De relatie van psychiatrische functiestoornissen met cognitie, activiteiten dagelijks leven (ADL) en biografische gegevens
Een replicatie-onderzoek op een polikliniek voor cognitieve functiestoornissen
DOI:
https://doi.org/10.1007/BF03074830Trefwoorden:
activiteiten dagelijks leven, ADL, cognitie, psychiatrische functiestoornissen, psychogeriatrische patiëntenSamenvatting
Probleemstelling: Psychiatrische functiestoornissen (PFS) hebben een negatief effect op de kwaliteit van leven van
psychogeriatrische patiënten, op hun levensduur en op het mantelzorgsysteem. Ook zijn PFS voorspellers voor zowel permanente opname als voor de kans op ontslag. De prevalentie van PFS bij psychogeriatrische patiënten in een verpleeghuis ligt tussen 70 en 80%. In een eerder onderzoek werden relatief zwakke relaties gevonden tussen PFS en cognitieve functiestoornissen, zelfzorg-problemen en biografische gegevens. Dit onderzoek wordt hier gerepliceerd. De prevalentie van PFS is onderzocht bij psychogeriatrische patiënten die zich aanmeldden voor onderzoek op een polikliniek voor cognitieve functiestoornissen.

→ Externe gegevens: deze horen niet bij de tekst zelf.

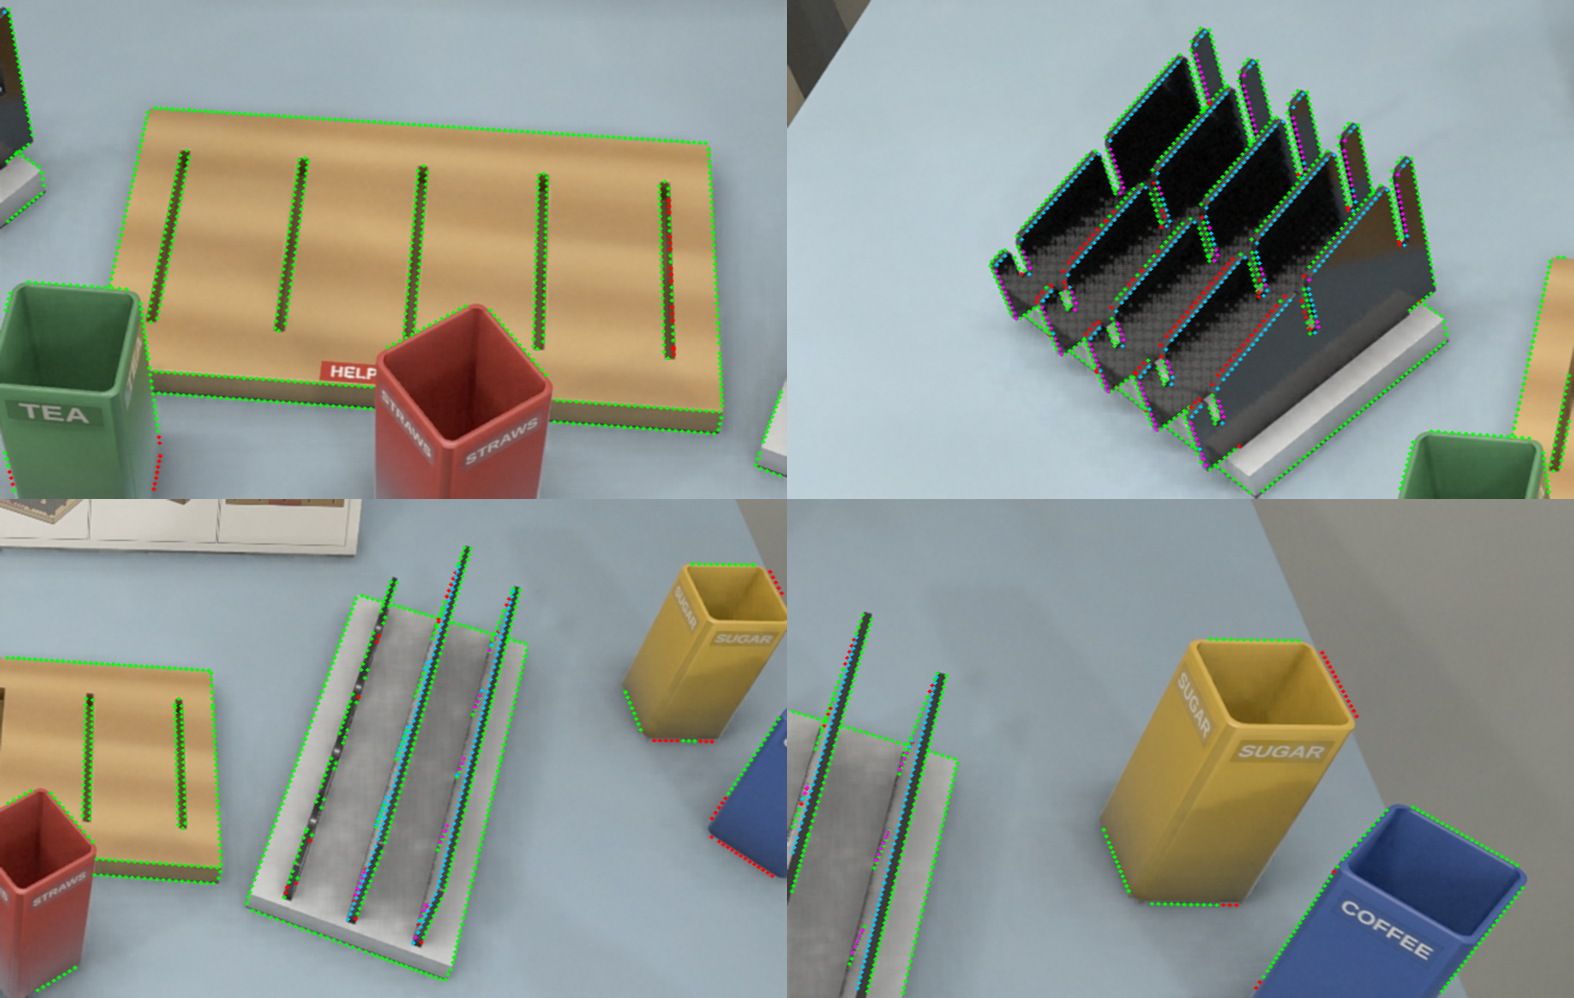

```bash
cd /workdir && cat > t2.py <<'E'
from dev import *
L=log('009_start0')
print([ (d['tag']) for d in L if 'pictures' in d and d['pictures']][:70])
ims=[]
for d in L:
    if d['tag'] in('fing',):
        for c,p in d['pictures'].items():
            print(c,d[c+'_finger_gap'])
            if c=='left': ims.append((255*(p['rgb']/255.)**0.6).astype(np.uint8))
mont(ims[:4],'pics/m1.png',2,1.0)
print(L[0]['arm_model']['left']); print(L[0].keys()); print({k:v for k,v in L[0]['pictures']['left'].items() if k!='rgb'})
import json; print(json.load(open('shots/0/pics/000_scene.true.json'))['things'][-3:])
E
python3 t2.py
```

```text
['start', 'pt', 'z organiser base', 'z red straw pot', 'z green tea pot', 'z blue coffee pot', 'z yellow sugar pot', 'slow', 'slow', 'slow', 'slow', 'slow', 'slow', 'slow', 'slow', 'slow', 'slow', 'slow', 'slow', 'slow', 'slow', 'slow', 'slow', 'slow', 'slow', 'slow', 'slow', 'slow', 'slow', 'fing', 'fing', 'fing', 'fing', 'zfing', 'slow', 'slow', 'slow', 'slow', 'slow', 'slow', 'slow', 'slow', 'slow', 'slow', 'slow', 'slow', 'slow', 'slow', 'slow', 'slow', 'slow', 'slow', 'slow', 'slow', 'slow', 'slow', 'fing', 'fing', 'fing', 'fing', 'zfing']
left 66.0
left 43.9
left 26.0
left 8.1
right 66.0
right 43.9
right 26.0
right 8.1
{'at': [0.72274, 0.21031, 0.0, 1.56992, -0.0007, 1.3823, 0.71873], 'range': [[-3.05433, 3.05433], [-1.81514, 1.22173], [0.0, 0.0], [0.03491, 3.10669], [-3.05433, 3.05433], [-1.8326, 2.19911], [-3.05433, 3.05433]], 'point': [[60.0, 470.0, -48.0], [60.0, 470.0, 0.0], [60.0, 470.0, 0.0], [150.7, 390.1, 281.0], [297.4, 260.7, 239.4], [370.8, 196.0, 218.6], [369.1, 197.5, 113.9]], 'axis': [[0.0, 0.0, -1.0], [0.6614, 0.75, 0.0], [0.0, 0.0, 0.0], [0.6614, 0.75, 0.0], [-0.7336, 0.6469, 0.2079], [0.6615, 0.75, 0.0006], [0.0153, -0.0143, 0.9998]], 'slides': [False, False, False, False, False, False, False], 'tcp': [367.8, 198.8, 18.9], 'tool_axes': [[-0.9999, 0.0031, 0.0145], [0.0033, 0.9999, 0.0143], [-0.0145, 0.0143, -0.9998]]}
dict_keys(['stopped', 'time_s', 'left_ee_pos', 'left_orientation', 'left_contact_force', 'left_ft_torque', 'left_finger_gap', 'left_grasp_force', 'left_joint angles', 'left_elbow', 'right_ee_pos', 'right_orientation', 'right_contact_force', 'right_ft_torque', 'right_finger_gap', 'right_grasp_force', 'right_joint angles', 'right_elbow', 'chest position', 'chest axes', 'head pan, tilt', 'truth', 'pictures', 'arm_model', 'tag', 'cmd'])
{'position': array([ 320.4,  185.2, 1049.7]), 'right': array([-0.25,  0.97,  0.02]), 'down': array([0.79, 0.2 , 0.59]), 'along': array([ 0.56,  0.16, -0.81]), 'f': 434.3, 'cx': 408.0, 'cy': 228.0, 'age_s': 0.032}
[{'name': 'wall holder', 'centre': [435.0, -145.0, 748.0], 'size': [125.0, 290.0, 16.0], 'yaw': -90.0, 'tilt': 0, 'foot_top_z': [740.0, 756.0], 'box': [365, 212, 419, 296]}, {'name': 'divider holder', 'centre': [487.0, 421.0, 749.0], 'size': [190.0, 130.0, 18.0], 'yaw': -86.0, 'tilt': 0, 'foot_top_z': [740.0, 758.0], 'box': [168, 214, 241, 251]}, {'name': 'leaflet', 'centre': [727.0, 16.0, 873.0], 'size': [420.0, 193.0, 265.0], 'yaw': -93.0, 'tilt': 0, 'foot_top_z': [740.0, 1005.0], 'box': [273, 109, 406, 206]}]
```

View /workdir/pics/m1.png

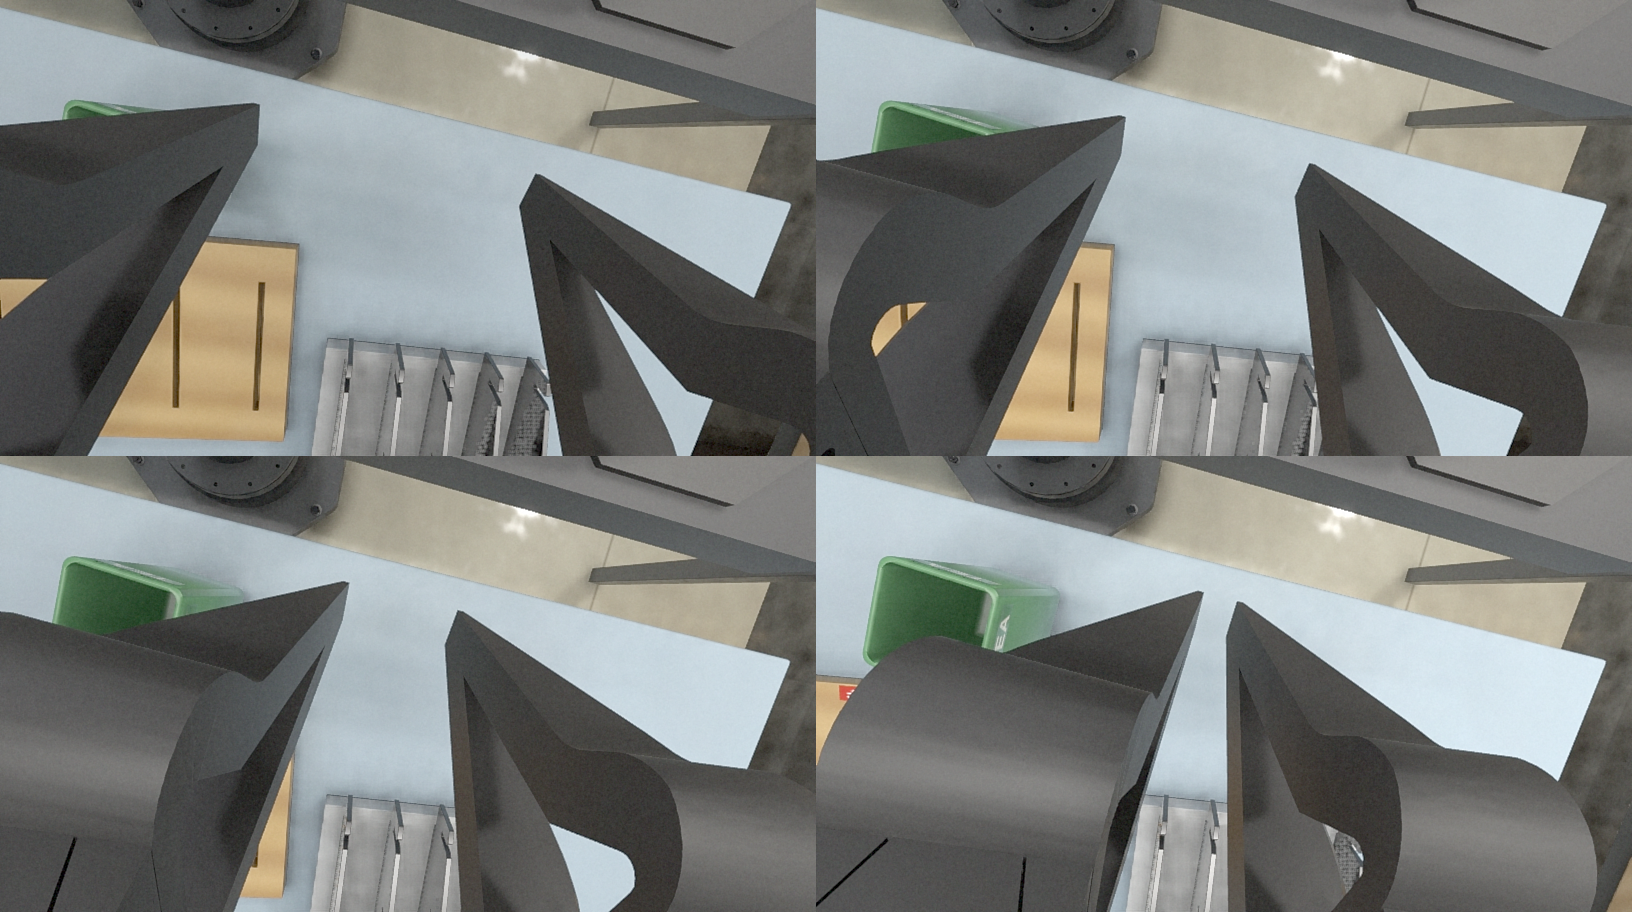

Onderzoek en methode: In de Indexconditie participeerden 70 patiënten (leeftijd ≥ 65) met klachten over cognitief
functioneren die verwezen werden naar een polikliniek voor cognitieve functiestoornissen in de regio Nieuwe Waterweg
Noord en van wie vermoed werd dat zij leden aan aanmerkelijke psychiatrische functiestoornissen. Van 35 patiënten waren
volledige data op NPI, MMSE en Barthel Index (BI) beschikbaar. In de Referentieconditie participeerden 487 patiënten (leeftijd ≥ 65) uit de regio Nieuwe Waterweg Noord, verwezen voor trans- of intramurale verpleeghuiszorg en van wie vermoed werd dat zij leden aan cognitieve functiestoornissen (MMSE ≥ 29). Van 385 patiënten waren alle data beschikbaar op NPI, MMSE en BI.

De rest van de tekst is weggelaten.